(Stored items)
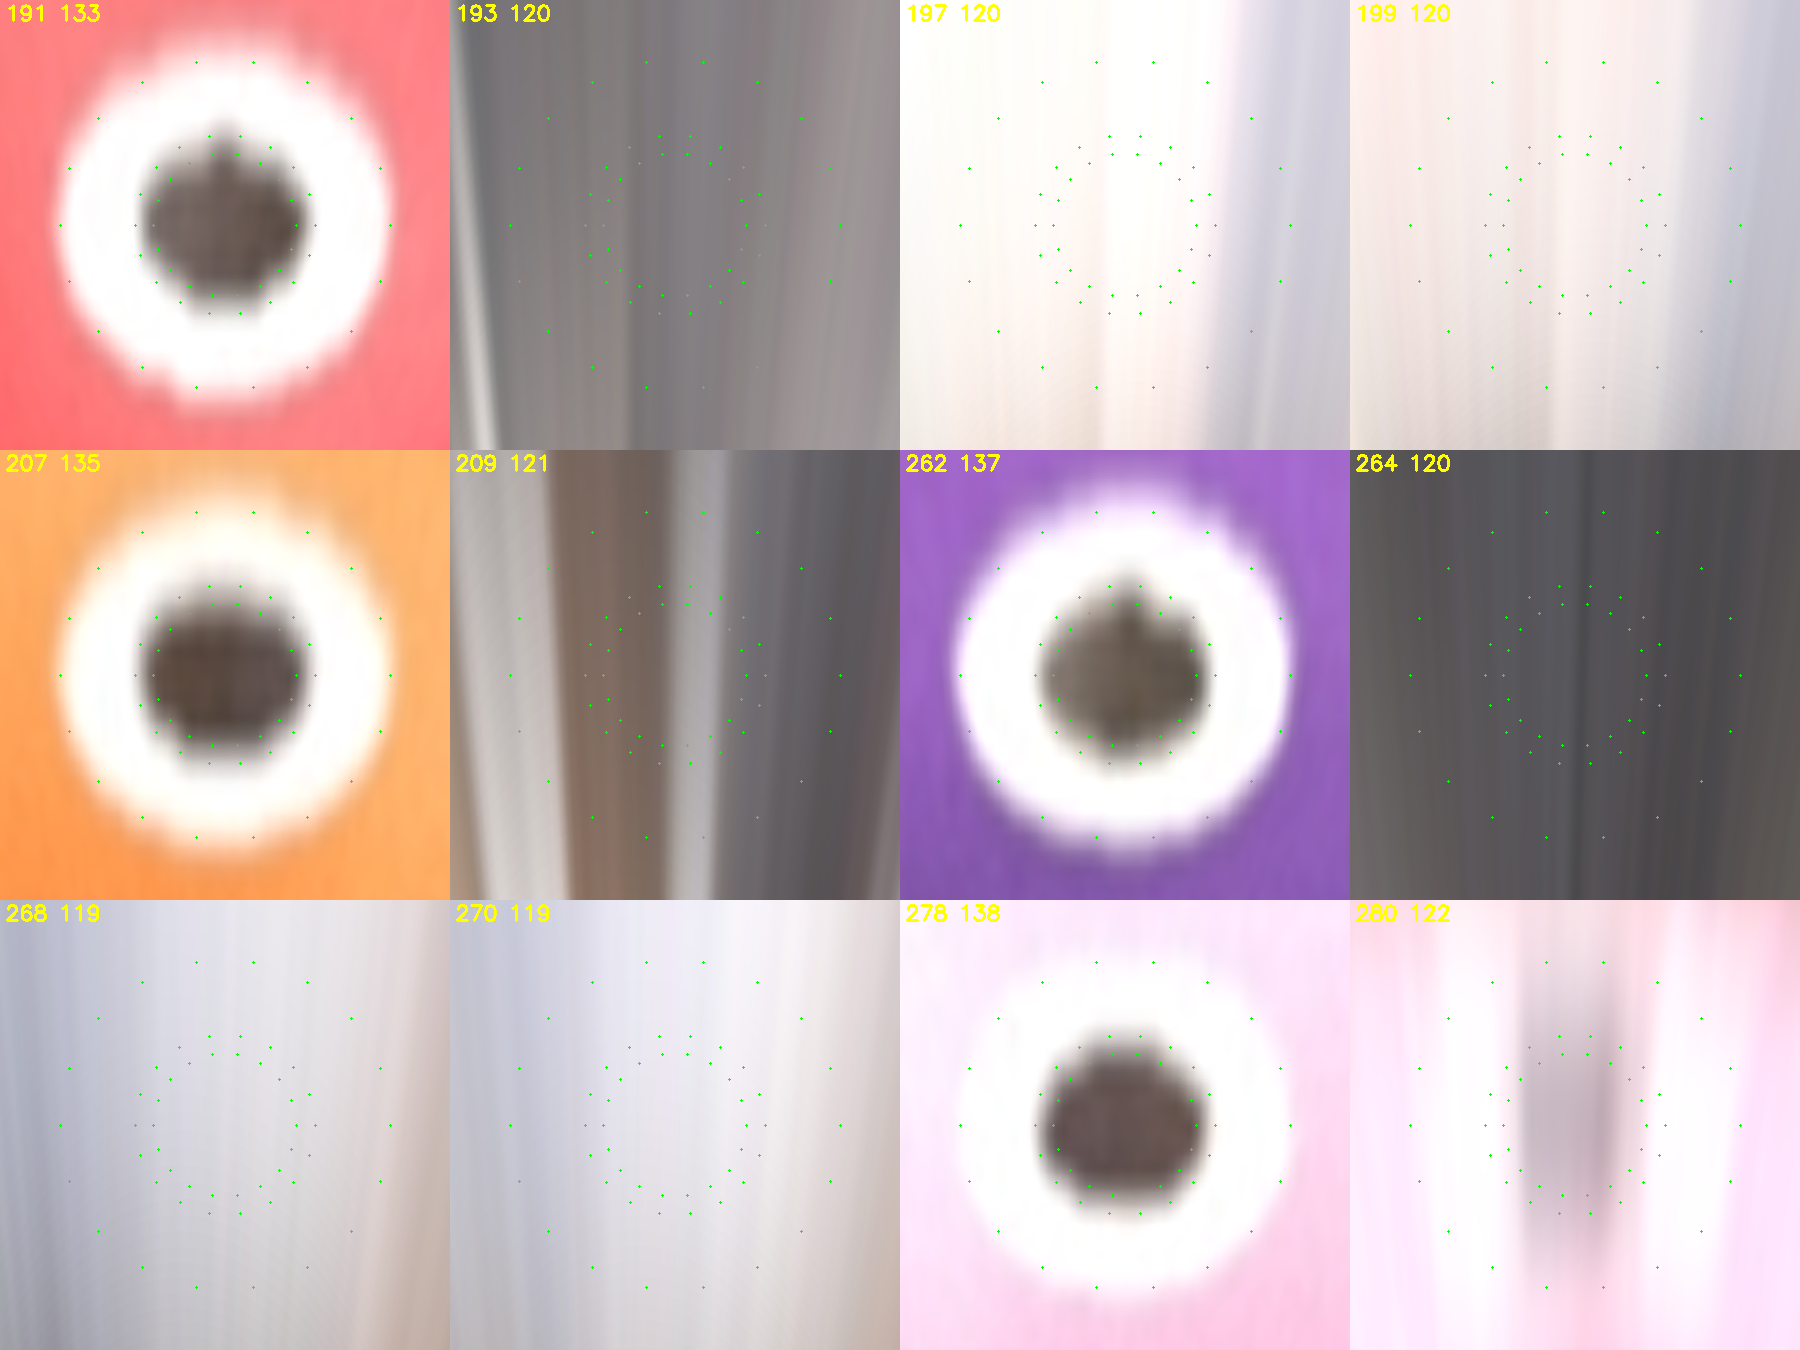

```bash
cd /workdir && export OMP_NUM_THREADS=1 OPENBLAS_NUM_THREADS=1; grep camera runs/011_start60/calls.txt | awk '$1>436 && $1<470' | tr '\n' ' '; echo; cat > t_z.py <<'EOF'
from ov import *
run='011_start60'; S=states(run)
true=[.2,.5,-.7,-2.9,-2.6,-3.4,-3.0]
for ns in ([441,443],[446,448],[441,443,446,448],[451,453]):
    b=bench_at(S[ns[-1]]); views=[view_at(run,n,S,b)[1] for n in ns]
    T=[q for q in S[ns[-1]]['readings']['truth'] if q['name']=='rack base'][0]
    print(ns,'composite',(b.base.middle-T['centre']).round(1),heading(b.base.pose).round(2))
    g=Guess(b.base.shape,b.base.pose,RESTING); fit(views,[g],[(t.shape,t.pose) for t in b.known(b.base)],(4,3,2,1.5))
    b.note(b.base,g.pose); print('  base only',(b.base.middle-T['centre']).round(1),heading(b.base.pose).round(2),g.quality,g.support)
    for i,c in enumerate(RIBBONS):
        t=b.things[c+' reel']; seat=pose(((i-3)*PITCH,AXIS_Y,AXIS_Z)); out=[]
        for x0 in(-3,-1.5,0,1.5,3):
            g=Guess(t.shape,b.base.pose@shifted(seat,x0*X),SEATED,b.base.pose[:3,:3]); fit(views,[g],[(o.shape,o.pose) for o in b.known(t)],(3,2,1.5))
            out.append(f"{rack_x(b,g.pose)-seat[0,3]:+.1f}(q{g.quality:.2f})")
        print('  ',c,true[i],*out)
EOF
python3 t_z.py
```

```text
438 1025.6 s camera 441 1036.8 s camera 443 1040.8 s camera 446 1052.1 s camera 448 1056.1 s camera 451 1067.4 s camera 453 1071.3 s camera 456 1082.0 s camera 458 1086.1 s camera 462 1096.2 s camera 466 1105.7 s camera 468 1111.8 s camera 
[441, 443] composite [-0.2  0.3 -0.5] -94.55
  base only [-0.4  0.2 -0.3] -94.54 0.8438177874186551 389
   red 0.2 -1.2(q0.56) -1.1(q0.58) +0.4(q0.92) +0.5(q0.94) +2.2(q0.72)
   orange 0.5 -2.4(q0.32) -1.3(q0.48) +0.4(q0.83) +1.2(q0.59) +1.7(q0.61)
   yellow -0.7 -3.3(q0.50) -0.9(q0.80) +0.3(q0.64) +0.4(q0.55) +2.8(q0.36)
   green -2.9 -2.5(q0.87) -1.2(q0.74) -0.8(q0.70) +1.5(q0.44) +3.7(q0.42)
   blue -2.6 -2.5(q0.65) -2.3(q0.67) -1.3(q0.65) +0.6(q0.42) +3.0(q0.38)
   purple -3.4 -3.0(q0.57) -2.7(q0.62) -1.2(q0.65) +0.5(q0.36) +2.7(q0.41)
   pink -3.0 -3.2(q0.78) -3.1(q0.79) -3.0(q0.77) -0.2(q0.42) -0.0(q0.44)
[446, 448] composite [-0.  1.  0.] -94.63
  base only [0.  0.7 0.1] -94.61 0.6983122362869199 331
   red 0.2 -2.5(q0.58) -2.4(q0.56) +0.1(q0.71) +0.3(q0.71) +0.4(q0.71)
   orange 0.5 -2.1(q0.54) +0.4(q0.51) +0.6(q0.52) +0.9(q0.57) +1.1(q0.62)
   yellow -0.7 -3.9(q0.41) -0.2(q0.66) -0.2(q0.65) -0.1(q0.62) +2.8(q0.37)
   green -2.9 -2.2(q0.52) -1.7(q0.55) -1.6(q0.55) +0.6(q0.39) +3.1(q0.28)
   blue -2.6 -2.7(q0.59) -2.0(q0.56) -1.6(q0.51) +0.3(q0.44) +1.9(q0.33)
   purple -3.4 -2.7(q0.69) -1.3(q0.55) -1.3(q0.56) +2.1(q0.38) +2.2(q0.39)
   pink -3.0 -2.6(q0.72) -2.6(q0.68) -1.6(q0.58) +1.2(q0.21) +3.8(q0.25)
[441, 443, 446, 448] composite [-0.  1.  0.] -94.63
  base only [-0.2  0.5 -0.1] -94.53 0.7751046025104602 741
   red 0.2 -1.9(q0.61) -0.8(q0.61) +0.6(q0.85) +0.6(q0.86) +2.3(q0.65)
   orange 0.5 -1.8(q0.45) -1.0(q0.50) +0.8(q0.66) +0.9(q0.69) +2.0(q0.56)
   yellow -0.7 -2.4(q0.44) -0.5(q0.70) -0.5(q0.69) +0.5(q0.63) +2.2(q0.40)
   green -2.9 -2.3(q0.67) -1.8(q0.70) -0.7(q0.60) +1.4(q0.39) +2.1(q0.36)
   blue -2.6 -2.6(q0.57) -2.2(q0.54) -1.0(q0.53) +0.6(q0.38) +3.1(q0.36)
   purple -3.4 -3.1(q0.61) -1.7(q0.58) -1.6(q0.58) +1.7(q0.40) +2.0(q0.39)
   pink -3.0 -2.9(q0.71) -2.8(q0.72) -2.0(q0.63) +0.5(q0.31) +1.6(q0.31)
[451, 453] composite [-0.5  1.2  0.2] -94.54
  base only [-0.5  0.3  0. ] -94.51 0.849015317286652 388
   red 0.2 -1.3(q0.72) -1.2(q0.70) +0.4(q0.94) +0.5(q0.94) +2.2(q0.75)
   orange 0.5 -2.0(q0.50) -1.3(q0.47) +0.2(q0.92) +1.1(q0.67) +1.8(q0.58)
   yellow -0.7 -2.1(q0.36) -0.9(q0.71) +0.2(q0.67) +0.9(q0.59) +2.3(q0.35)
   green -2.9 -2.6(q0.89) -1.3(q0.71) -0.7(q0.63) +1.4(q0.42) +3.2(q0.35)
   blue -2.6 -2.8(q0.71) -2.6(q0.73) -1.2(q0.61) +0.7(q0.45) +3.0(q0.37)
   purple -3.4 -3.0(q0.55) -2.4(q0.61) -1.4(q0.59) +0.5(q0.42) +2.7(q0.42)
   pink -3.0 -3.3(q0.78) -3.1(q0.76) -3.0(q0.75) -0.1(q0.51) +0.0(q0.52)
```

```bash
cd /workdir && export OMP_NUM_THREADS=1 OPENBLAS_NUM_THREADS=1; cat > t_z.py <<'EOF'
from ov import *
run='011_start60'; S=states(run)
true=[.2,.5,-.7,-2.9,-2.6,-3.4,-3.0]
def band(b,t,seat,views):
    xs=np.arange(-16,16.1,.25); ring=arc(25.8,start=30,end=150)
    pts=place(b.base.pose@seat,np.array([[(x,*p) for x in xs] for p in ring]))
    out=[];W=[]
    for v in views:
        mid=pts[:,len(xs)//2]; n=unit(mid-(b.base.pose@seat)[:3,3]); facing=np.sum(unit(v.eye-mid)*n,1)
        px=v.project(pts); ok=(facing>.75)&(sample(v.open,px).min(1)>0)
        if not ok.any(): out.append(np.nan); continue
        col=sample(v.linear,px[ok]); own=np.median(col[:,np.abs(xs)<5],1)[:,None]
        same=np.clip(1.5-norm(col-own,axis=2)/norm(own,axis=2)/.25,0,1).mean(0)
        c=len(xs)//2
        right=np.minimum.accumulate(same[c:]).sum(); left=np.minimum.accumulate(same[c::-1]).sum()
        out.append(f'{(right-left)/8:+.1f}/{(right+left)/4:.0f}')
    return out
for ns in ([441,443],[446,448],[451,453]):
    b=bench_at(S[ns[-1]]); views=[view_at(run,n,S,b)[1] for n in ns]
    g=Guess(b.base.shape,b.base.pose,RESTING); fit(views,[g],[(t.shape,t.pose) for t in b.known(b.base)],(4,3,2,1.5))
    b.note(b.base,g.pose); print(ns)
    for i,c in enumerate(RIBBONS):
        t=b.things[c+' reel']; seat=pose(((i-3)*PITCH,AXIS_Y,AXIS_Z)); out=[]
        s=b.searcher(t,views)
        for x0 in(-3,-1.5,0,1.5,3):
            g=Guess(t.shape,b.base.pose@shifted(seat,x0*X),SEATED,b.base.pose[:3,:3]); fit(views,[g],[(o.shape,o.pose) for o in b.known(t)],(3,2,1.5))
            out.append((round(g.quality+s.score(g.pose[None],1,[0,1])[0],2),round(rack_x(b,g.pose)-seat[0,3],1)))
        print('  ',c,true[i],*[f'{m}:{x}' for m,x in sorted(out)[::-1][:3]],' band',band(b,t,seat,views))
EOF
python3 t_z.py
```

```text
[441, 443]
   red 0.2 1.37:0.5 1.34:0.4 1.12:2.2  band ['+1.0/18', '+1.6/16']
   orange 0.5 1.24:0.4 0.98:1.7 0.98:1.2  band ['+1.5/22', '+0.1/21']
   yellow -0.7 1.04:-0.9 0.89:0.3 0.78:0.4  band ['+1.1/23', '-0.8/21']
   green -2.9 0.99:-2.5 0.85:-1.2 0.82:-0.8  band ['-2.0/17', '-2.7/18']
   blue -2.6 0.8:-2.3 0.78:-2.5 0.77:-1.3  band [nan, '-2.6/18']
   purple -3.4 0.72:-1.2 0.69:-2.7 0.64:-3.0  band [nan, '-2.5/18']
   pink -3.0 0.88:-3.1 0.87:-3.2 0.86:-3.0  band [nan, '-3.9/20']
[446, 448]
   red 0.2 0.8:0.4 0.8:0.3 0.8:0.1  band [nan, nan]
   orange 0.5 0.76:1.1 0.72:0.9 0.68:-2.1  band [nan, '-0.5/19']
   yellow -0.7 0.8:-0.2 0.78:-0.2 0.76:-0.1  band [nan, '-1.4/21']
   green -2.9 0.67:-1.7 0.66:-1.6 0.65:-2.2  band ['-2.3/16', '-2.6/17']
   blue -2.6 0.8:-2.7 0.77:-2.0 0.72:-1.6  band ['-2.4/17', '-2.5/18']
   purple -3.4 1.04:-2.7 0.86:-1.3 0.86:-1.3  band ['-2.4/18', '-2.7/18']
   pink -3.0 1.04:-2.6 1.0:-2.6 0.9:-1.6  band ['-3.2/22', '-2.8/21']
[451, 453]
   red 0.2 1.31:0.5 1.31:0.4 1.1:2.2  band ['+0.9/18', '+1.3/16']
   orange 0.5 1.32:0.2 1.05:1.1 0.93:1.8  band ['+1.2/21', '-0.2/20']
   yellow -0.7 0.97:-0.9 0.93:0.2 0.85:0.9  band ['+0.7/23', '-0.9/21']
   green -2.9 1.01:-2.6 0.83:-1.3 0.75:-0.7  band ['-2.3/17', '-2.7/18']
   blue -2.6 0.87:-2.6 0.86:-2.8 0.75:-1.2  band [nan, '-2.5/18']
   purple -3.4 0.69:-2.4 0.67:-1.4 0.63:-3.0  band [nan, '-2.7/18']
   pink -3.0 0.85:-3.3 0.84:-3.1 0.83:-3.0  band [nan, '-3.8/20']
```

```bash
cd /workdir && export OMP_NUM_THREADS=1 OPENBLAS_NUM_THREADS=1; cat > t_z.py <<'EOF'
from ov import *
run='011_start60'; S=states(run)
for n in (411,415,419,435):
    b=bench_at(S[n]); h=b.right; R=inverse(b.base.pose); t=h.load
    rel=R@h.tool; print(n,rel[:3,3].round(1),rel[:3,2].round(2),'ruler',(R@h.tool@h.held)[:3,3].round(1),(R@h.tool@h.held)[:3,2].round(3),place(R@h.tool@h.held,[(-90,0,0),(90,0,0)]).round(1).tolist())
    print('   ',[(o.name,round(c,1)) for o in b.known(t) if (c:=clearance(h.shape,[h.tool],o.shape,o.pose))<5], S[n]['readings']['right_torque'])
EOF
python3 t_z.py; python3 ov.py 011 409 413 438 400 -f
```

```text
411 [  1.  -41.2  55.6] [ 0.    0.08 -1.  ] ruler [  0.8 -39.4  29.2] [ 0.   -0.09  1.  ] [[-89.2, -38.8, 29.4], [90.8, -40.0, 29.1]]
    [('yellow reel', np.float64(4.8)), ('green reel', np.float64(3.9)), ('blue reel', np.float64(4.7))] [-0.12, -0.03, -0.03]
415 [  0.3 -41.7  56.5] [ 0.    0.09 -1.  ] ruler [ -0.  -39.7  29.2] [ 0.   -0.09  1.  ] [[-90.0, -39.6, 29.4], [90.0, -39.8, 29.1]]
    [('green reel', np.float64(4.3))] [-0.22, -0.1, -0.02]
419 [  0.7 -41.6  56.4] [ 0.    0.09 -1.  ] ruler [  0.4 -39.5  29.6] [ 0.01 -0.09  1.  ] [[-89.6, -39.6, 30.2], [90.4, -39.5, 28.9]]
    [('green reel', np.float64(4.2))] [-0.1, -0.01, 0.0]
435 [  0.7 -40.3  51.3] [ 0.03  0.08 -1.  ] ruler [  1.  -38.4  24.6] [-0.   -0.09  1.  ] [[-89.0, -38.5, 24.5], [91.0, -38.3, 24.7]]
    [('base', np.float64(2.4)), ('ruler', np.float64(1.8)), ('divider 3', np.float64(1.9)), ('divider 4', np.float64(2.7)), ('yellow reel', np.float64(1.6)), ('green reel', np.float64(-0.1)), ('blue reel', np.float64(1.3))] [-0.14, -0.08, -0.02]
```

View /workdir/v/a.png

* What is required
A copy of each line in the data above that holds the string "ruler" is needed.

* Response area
    rel=R@h.tool; print(n,rel[:3,3].round(1),rel[:3,2].round(2),'ruler',(R@h.tool@h.held)[:3,3].round(1),(R@h.tool@h.held)[:3,2].round(3),place(R@h.tool@h.held,[(-90,0,0),(90,0,0)]).round(1).tolist())
411 [  1.  -41.2  55.6] [ 0.    0.08 -1.  ] ruler [  0.8 -39.4  29.2] [ 0.   -0.09  1.  ] [[-89.2, -38.8, 29.4], [90.8, -40.0, 29.1]]
415 [  0.3 -41.7  56.5] [ 0.    0.09 -1.  ] ruler [ -0.  -39.7  29.2] [ 0.   -0.09  1.  ] [[-90.0, -39.6, 29.4], [90.0, -39.8, 29.1]]
419 [  0.7 -41.6  56.4] [ 0.    0.09 -1.  ] ruler [  0.4 -39.5  29.6] [ 0.01 -0.09  1.  ] [[-89.6, -39.6, 30.2], [90.4, -39.5, 28.9]]
435 [  0.7 -40.3  51.3] [ 0.03  0.08 -1.  ] ruler [  1.  -38.4  24.6] [-0.   -0.09  1.  ] [[-89.0, -38.5, 24.5], [91.0, -38.3, 24.7]]
    [('base', np.float64(2.4)), ('ruler', np.float64(1.8)), ('divider 3', np.float64(1.9)), ('divider 4', np.float64(2.7)), ('yellow reel', np.float64(1.6)), ('green reel', np.float64(-0.1)), ('blue reel', np.float64(1.3))] [-0.14, -0.08, -0.02]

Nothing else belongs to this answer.